Thinking! Podcast Episode 207


Feb 25, 2020 | Posted by the IEW Blog Team

 

In the fifth and final episode of the current podcast series, Episode 207, Andrew Pudewa and Julie Walker discuss the quintessential language art: thinking. One of the challenges students face is the struggle of not knowing what to write. Can thinking be improved? Most definitely! Andrew and Julie discuss various ways teachers and parents can help their students develop their thinking skills through learning to write with Structure and Style.
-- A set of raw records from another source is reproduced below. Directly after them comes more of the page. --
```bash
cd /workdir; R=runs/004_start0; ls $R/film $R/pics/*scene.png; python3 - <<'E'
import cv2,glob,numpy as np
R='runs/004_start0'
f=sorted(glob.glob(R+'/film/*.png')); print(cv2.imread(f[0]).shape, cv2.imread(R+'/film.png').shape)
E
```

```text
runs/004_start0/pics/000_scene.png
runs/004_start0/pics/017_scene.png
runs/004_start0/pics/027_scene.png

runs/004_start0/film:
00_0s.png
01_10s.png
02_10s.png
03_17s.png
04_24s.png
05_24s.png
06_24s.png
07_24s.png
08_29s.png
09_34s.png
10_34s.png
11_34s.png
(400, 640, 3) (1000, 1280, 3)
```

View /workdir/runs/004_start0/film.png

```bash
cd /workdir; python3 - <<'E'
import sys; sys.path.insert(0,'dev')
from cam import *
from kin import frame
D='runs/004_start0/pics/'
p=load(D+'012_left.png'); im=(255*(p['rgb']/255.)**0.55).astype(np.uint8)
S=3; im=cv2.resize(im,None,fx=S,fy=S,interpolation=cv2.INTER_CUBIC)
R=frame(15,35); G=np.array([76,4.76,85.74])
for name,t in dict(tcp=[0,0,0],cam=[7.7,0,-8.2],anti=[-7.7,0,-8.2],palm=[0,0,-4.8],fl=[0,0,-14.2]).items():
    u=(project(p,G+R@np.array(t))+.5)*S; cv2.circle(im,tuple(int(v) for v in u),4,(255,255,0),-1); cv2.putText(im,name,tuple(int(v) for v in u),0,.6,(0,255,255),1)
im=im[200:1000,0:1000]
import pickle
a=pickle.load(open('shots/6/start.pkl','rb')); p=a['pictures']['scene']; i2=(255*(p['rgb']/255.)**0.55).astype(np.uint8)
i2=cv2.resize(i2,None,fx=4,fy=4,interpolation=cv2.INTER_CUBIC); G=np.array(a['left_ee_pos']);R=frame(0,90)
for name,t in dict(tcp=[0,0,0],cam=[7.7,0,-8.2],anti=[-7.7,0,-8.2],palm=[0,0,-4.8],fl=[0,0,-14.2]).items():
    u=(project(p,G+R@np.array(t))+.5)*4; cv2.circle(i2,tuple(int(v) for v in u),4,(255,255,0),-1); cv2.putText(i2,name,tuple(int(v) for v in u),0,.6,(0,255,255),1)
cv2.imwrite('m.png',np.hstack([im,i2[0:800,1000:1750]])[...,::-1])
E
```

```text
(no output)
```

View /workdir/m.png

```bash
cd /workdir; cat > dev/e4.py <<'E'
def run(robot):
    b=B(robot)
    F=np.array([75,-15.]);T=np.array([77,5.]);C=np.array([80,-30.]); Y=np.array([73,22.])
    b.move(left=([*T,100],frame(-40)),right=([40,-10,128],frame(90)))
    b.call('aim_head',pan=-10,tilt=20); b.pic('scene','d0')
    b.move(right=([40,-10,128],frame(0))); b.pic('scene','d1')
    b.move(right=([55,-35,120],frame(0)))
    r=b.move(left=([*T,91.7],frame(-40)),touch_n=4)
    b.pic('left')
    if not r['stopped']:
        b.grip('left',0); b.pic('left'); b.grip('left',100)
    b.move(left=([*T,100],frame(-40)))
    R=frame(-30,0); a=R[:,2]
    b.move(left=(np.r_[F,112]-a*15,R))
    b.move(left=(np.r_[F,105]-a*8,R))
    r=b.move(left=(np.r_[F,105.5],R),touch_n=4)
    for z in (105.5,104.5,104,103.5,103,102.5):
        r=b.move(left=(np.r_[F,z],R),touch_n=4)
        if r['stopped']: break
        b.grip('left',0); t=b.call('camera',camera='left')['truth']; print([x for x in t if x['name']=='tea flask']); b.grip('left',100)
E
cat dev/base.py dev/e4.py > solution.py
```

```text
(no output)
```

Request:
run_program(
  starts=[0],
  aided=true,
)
You can’t think a thought if you don’t have the words to think it in. It may exist in your brain as a vague thought or image. You may know what it is, but unless you can come up with words to describe it, it is destined to stay locked in your brain. IEW’s Structure and Style processes provide students with tools to unlock those ideas from their brain, to move them from the brain to the hand, and then to have them appear on the page as words brought to life. They move the student from describing a sunset on the Grand Canyon as simply “beautiful,” to having him sharing the wide range of colors that he saw, the changes in lighting that he witnessed, the sounds that he heard, and the shivery feeling he felt from the cold winds blowing over him. And in writing those thoughts down, he is able to transmit them to the reader, who encounters the scene miles away from the great precipice, perhaps from the comfort of a soft sofa in a sunny, summery spot, and who is transported for a moment to that same blustery edge.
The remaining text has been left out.